Raquel Virgínia – Difícil se autodeclarar importante para uma comunidade toda. A comunidade trans é muito diversa e tem várias frentes e linhas de pensamentos. Creio que para uma parte das pessoas trans, pode ser que nossa música e estilo de vida inspire e ajude a se relacionar melhor com os desafios que é ser trans nessa sociedade extremamente transfóbica.
Assucena Assucena – A nossa importância já se justificaria por nossa existência na vida, mas é na arte que ela manifesta sua relevância. Desde 2015 quando lançamos o nosso primeiro disco, nossa banda se despontou como a primeira em discutir “transgeneridade” na imprensa e por questionar a ocupação de espaços. Nós fomos as primeiras pessoas trans a ganhar o Prêmio da Música Brasileira e a ser indicadas ao Grammy Latino, por dois anos consecutivos. O fato de termos sido as primeiras não é reconfortante, mas é sinal que temos grandes desafios a superar e também a de silenciar narrativas e histórias de mulheres trans que foram silenciadas na vida e na arte.
RG – O que vocês podem comemorar neste dia 29 de janeiro, acreditam que os muros estão caindo?
Raquel Virgínia – Podemos comemorar nossa existência, isso devido à nossa ancestralidade que lutou muito para nos abrir caminhos. E comemorar que nós, cada uma à sua maneira, está dando continuidade à nossa existência e ao fato de estarmos vivas, embora com a vida sempre por um fio. Os muros ainda estão altos e muito difíceis de serem penetrados, mas creio que estamos escalando.
Assucena Assucena – Comemorar a vitória de Erika Hilton como a vereadora mais votada da cidade de São Paulo, comemorar que temos a Erica Malunguinho como deputada estadual na Alesp. Mudança, numa democracia, começa com representação política coerente.
RG – Vocês chegaram em um patamar artístico que muitas mulheres, trans ou não trans, sonham em chegar. Quais foram as maiores dificuldades encontradas para chegar até 2020 como cantoras de sucesso e com todo esse reconhecimento?

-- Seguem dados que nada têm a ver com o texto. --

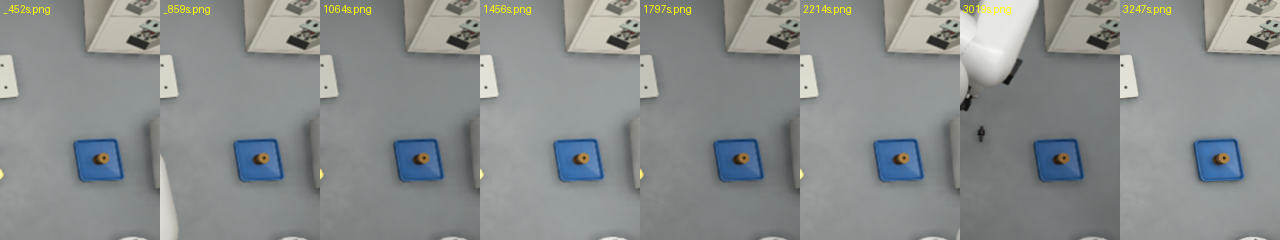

Raquel Virgínia – A maior dificuldade é fazer música e sua música ser consumida. Sempre querem consumir nossas pautas de gênero e em geral querem ouvir nossas histórias tristes – fazer disso um movimento quase que sensacionalista. Nossas histórias tristes rivalizam e a música muitas vezes fica pra trás.
Assucena Assucena – As dificuldades ainda existem, pois, a transfobia é tão real quanto cruel. Uma das maiores dificuldades foi acreditar que podíamos estar aqui consolidando nossa dignidade, quando estruturas machistas do mercado tentavam invisibilizar nossa música. Ainda bem que música não se vê, se ouve. Nossa voz chega mais longe que nossa imagem, quando se dão conta, as pessoas estão curtindo duas travestis.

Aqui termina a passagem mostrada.